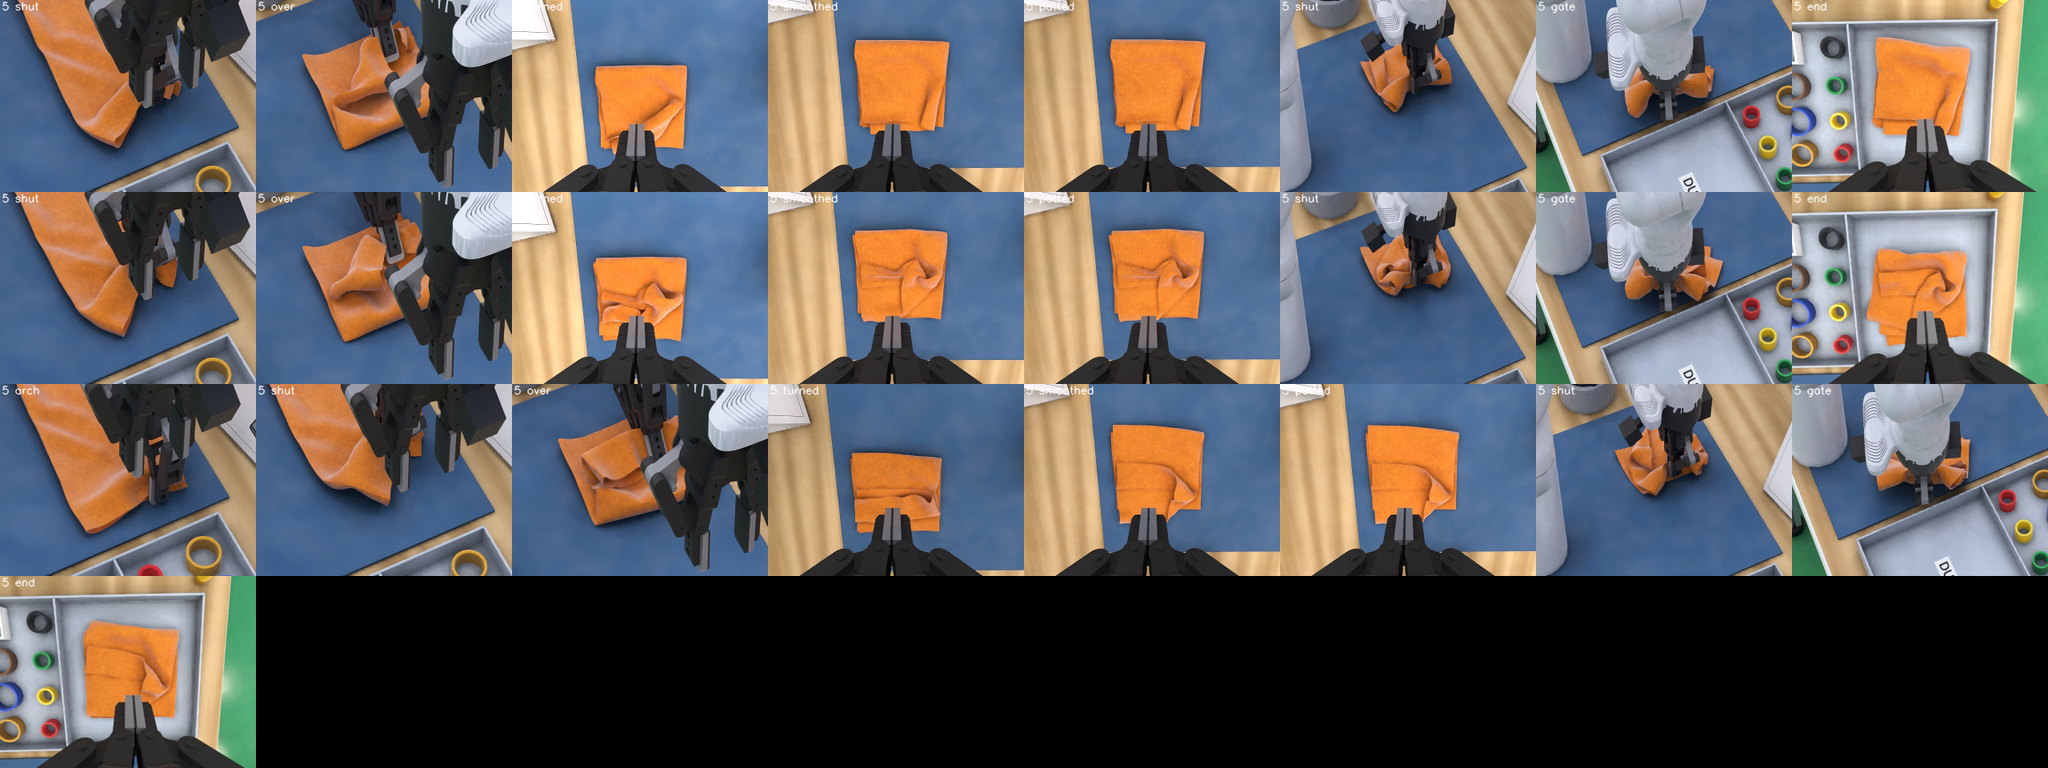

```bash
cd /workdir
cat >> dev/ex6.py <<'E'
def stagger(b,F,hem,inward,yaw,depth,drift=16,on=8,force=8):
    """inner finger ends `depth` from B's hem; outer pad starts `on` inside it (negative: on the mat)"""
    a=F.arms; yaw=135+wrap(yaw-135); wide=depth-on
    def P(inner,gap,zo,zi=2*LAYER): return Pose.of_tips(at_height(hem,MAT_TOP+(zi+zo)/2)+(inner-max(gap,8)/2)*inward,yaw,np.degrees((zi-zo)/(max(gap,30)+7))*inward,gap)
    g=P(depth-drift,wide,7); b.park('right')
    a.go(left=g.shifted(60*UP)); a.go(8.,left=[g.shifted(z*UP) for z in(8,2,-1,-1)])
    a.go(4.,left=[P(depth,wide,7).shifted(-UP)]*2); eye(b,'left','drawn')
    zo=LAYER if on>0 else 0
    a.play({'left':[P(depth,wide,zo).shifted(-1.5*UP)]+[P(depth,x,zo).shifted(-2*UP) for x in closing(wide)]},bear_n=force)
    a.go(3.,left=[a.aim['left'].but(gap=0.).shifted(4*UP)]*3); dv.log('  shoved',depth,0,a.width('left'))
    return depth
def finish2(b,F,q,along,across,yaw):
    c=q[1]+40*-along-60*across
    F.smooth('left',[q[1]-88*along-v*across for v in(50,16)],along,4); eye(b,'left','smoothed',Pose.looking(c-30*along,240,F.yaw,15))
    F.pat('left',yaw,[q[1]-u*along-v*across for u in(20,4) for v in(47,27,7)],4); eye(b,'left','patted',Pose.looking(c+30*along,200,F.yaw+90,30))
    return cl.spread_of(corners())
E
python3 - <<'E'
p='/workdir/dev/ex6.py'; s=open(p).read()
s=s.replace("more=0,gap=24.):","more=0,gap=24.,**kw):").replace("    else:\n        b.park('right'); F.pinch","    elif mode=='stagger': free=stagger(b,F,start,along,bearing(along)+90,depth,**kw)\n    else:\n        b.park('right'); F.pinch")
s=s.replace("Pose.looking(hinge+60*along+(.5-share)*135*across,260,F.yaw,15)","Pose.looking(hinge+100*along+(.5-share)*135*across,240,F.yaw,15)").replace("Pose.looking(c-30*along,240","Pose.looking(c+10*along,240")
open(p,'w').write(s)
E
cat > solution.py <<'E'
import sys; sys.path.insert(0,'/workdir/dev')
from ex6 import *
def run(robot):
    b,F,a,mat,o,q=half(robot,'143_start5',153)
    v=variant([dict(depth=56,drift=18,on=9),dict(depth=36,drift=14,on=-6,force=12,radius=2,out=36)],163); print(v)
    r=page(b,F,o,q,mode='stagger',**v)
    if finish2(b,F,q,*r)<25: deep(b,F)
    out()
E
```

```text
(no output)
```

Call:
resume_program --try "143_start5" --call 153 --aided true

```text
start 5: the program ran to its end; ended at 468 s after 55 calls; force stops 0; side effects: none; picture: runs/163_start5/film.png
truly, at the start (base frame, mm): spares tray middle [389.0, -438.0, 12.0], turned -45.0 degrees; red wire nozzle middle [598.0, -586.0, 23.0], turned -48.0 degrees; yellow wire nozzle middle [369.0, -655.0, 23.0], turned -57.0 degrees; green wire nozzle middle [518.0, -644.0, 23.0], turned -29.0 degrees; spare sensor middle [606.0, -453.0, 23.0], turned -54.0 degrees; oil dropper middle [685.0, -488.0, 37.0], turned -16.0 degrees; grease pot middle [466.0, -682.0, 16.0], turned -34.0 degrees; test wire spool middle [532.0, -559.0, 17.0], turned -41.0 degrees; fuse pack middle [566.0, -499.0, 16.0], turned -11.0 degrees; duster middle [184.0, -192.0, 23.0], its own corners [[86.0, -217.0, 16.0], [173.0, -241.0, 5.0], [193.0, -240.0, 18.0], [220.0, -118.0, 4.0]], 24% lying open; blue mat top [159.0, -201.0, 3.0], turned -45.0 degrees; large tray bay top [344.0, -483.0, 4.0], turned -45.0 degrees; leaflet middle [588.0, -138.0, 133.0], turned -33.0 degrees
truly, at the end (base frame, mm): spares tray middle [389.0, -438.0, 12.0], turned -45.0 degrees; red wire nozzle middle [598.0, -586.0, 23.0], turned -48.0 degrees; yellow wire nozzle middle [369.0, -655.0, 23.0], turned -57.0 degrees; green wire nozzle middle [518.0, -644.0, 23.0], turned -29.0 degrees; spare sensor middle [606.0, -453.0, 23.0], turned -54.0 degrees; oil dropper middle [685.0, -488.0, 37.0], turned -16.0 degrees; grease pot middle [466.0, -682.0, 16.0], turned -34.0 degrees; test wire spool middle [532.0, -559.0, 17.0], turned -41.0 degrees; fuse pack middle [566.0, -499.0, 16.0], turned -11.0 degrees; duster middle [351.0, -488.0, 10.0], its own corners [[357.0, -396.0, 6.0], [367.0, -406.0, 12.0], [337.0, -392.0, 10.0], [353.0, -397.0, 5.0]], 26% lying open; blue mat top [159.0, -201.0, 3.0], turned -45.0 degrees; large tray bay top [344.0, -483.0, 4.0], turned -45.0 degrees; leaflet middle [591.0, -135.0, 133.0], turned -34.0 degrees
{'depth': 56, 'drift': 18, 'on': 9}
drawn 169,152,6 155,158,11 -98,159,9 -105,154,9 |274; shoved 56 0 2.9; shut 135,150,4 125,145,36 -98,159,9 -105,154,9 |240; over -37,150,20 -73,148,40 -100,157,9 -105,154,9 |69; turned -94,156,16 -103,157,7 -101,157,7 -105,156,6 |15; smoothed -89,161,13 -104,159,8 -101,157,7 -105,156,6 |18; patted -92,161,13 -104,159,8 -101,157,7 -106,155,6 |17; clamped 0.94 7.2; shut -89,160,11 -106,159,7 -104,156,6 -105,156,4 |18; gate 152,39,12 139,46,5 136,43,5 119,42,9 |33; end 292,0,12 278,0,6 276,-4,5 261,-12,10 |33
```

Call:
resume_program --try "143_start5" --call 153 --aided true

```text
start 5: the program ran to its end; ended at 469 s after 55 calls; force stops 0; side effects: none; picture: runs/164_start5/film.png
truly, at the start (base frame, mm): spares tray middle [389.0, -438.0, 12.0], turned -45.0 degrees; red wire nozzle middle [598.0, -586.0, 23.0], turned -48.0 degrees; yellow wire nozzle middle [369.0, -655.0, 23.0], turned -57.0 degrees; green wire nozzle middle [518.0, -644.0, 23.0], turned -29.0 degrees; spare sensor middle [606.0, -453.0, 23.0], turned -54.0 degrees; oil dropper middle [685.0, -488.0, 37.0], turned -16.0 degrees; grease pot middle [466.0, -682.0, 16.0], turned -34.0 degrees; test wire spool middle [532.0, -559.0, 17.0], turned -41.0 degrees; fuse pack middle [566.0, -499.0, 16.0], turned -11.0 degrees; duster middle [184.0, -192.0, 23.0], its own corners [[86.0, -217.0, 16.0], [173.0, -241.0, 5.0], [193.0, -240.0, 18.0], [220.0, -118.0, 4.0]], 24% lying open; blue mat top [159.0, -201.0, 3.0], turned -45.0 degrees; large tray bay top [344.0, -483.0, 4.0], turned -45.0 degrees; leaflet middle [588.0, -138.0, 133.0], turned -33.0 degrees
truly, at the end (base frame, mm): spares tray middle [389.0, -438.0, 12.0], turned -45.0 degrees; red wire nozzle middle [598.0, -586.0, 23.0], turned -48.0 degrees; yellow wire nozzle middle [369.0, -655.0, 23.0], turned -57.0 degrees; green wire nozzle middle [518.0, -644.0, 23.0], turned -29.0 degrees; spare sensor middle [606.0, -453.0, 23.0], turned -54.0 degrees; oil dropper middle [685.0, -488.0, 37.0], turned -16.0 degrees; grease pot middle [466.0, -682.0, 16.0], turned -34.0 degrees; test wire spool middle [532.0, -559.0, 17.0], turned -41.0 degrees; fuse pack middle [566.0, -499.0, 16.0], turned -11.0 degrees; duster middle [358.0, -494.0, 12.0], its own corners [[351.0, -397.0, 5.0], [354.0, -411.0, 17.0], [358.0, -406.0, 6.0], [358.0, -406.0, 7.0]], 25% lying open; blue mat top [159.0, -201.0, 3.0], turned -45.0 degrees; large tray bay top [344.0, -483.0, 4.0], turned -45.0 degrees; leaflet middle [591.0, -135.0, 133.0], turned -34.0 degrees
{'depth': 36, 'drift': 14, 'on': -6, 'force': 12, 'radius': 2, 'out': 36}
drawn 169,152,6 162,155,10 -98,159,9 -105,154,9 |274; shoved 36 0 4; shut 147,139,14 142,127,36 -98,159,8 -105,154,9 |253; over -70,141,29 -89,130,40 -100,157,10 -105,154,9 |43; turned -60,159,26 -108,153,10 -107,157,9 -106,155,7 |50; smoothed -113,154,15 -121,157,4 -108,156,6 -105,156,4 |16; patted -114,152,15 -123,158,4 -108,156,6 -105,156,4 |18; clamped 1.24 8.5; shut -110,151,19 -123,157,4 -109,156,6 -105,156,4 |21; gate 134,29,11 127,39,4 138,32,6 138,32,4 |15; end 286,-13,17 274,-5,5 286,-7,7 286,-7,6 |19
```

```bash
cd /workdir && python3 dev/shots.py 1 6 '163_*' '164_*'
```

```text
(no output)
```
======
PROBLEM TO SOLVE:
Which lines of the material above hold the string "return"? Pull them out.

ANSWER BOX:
    def P(inner,gap,zo,zi=2*LAYER): return Pose.of_tips(at_height(hem,MAT_TOP+(zi+zo)/2)+(inner-max(gap,8)/2)*inward,yaw,np.degrees((zi-zo)/(max(gap,30)+7))*inward,gap)
    return depth
    return cl.spread_of(corners())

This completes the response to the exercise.